そこで私は、亜鉛や鉄と結びついて吸収を阻害する、フィチン酸の量を減らす研究に取り組んでいます。研究を続ける中で、ひとつの遺伝子がフィチン酸の量を決めていることが明らかになりました。この遺伝子を、「INO1(イノワン)」と呼んでいます。フィチン酸を減らすには、遺伝的にINO1が機能しない変異体を作る、という方法もあります。しかし、フィチン酸は植物の成長にも欠かせない酵素であり、稲も例外ではありません。これが完全に働かなくなると、稲自体の成長や機能が低下してしまいます。INO1が働かない変異体を作ったとしても、農業的な利用はできないのです。そのため私は現在、後天的にINO1の機能を止める薬を開発しています。はじめは稲をそのまま育て、米粒がつくられる時にこの薬を撒けば、米に溜まるフィチン酸だけを減らすことができるでしょう。この薬の開発が実現すれば、米を食べることで、不足しがちな亜鉛や鉄という栄養素をしっかりと吸収できるようになるはずです。
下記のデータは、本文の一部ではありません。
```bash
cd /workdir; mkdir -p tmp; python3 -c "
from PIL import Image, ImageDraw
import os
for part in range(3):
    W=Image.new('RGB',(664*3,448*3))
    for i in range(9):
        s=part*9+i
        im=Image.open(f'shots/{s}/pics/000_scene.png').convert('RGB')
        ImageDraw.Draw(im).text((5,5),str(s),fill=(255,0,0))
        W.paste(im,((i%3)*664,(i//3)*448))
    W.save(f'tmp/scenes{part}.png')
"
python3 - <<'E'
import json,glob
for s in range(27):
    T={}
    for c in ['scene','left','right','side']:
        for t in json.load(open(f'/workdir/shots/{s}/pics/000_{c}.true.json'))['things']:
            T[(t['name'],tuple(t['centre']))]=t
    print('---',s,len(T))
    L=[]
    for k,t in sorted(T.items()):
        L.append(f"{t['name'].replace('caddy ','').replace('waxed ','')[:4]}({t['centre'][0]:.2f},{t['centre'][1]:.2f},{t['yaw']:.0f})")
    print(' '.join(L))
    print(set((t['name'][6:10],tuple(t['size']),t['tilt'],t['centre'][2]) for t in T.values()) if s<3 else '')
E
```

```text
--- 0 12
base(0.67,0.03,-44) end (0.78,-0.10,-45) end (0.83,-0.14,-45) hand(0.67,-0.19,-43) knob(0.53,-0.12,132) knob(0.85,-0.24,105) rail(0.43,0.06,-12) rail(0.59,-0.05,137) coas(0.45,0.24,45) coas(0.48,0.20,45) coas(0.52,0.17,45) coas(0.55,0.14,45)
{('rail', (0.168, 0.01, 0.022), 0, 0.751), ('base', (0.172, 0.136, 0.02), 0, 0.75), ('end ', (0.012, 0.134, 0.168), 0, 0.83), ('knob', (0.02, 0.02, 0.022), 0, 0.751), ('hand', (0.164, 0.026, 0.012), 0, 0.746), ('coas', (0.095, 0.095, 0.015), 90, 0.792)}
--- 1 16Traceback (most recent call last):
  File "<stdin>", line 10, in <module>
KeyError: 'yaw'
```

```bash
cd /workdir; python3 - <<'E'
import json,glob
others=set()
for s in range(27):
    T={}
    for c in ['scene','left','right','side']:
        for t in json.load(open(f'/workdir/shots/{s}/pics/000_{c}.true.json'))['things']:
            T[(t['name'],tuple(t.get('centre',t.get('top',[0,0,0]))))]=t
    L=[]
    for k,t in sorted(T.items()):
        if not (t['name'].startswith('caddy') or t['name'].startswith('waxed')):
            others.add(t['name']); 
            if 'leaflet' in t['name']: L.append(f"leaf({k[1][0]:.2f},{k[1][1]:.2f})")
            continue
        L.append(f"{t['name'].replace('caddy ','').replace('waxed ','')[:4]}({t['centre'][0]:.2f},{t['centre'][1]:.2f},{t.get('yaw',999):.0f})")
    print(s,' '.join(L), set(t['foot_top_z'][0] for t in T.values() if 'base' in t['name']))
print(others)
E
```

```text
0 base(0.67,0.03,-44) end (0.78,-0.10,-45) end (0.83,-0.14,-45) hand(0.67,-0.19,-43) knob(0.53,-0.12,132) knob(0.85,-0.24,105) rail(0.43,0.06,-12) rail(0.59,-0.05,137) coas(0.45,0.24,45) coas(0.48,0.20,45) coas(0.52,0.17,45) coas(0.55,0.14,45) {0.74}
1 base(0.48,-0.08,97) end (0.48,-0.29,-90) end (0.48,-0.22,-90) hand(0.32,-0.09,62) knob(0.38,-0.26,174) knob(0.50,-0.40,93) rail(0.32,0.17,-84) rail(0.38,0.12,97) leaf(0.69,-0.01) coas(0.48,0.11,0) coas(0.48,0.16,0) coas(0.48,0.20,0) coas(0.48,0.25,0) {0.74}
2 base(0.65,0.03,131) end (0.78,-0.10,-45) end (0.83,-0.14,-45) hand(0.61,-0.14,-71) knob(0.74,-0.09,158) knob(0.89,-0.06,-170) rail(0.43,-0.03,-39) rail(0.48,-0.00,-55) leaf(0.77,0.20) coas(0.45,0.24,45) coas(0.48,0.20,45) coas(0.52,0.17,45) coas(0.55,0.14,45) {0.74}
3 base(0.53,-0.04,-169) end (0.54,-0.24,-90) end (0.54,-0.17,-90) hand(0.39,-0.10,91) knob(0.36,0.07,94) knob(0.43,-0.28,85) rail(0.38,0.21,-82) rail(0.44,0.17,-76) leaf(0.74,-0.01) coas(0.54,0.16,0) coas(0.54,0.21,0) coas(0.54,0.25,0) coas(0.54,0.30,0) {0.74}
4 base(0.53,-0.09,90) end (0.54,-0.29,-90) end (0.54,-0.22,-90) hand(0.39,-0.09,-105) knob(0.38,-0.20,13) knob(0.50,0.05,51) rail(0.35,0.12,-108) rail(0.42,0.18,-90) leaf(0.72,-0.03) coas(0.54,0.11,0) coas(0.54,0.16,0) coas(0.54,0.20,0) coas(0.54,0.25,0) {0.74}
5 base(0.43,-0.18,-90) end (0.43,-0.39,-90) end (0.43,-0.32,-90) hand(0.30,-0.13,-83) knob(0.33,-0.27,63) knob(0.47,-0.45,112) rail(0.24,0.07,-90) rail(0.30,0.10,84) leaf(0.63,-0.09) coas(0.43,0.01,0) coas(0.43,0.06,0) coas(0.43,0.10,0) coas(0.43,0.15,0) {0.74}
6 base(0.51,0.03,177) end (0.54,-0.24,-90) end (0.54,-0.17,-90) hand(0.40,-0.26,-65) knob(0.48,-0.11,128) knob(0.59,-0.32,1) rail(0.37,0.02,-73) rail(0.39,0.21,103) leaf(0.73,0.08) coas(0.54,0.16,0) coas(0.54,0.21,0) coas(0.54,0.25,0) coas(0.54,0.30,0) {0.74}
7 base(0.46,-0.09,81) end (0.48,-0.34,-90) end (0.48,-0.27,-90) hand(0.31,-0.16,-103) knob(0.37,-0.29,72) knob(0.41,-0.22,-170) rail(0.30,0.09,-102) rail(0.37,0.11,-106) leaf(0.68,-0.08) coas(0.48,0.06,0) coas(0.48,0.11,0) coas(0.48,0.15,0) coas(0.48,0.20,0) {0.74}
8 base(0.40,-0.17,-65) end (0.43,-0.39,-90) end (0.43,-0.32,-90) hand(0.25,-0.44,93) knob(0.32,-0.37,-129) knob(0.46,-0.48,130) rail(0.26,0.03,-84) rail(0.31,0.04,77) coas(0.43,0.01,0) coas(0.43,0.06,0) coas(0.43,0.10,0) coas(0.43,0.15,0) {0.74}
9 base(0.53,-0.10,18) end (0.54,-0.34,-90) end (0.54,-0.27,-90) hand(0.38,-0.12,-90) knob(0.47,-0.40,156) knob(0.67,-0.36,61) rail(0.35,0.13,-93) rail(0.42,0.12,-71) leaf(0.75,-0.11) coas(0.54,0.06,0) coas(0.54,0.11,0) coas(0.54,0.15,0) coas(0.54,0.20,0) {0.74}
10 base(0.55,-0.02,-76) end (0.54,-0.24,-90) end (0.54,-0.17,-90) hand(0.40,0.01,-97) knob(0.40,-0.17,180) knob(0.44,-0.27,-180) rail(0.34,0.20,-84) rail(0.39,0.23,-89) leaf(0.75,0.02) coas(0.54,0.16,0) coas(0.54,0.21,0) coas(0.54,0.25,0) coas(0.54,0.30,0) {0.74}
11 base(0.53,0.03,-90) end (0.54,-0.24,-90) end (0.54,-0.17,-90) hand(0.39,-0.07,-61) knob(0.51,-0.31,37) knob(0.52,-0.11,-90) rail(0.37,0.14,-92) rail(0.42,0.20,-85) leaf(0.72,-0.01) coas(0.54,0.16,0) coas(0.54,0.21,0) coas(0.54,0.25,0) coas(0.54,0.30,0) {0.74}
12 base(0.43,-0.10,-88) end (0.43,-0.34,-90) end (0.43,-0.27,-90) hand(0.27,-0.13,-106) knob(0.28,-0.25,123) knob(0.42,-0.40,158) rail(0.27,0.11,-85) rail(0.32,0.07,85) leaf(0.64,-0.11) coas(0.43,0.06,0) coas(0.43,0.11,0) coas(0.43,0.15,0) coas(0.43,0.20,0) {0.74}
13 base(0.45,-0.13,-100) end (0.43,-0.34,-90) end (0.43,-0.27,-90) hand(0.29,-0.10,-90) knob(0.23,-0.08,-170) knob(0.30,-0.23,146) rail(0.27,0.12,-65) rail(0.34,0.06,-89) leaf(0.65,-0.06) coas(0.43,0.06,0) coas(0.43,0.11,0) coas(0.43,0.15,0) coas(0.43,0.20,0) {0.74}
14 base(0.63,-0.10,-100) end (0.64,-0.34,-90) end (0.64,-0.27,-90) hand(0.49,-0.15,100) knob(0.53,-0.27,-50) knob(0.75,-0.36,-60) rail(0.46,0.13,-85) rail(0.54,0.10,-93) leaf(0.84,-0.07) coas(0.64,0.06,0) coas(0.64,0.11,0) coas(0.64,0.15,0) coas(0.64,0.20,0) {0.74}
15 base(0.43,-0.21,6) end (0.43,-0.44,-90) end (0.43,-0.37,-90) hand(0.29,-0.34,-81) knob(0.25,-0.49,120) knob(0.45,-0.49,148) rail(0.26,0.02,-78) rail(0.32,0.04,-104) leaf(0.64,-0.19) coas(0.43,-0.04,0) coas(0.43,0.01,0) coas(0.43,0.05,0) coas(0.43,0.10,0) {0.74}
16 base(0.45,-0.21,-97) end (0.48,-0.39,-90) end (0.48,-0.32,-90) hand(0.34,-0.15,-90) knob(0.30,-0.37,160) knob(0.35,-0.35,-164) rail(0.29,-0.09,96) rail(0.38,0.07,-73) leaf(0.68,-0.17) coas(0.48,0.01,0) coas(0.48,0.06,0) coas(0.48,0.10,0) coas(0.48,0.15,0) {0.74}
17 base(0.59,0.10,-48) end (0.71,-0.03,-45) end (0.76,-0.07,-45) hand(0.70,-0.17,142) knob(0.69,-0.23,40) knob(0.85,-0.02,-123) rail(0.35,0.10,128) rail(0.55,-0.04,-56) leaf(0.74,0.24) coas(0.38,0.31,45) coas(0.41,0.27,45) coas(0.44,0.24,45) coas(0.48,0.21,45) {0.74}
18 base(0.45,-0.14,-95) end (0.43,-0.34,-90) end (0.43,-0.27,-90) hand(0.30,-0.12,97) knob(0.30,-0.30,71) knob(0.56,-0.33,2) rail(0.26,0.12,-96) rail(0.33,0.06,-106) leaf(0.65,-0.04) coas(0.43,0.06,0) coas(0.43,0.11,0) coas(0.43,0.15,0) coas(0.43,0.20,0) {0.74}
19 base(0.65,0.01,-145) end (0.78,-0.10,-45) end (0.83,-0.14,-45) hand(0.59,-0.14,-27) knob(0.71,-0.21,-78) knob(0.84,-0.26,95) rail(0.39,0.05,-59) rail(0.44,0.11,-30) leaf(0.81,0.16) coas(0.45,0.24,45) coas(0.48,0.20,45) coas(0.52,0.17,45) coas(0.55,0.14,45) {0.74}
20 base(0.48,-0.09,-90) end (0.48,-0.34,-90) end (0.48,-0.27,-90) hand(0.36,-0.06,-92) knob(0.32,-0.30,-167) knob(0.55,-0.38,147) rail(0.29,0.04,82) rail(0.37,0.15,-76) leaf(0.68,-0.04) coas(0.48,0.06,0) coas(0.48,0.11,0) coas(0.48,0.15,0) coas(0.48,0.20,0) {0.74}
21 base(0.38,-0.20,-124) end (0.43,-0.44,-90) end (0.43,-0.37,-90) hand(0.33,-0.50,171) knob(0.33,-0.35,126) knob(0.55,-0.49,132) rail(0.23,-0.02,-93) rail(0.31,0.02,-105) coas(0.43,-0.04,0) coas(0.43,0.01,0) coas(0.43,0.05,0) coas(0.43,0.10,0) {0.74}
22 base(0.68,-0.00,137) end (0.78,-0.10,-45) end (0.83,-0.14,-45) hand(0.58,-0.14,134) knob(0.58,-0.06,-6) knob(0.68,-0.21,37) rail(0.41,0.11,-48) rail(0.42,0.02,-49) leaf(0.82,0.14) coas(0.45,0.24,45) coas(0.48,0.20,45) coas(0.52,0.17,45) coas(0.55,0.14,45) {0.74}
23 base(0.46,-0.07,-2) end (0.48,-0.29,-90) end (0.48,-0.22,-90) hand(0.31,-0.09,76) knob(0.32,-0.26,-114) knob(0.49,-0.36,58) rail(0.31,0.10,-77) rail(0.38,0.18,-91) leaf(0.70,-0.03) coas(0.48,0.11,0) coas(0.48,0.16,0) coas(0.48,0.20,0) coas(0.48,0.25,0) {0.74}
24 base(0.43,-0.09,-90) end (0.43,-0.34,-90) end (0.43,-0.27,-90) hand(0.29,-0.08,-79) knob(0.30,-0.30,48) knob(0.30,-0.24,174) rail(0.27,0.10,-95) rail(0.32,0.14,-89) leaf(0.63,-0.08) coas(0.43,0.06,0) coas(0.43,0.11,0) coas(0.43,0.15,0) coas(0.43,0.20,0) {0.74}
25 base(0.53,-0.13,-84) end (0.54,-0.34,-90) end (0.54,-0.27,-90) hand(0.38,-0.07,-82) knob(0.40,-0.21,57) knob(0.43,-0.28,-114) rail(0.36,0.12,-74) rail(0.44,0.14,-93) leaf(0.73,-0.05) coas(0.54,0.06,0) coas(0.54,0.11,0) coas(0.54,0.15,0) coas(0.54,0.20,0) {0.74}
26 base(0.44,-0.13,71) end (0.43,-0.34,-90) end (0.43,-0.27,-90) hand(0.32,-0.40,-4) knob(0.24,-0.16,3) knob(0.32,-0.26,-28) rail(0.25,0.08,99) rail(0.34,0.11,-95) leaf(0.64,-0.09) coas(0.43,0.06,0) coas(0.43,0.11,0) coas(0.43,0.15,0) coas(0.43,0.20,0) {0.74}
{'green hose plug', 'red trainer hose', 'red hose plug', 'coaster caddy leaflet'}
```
――米不足で日本の食卓が脅かされた一方で、日本人の「米離れ」も指摘されています。この状況についてどうお考えですか?

私は米を食べることに社会的な意義があると考えています。まず、田んぼは日本の代表的な景観であるのに加え、洪水を抑える「治水」という機能を持ちます。つまり米を食べることは、それら資源としての田んぼを守ることにつながります。また、日本の気候は稲の生育に適していることに加え、同じ場所で同じ種類の植物を繰り返し栽培することによって成長が悪くなる「連作障害」が起きません。安定的に自国で生産できる米を食べることは、食糧安全保障に寄与する良い選択とも言えますね。

日本では、古くから米を作り、食べ、さらには研究を重ねてきました。そのため、日本には米に関するさまざまなノウハウが蓄積されています。だからこそ私は、研究者として、日本でしかできないことがあると考えます。人口の増加が著しいアジアでの食糧不足や、先ほどお話ししたような栄養の課題に対して、日本の知識や技術で還元できることがあるならば、これからも取り組んでいきたいです。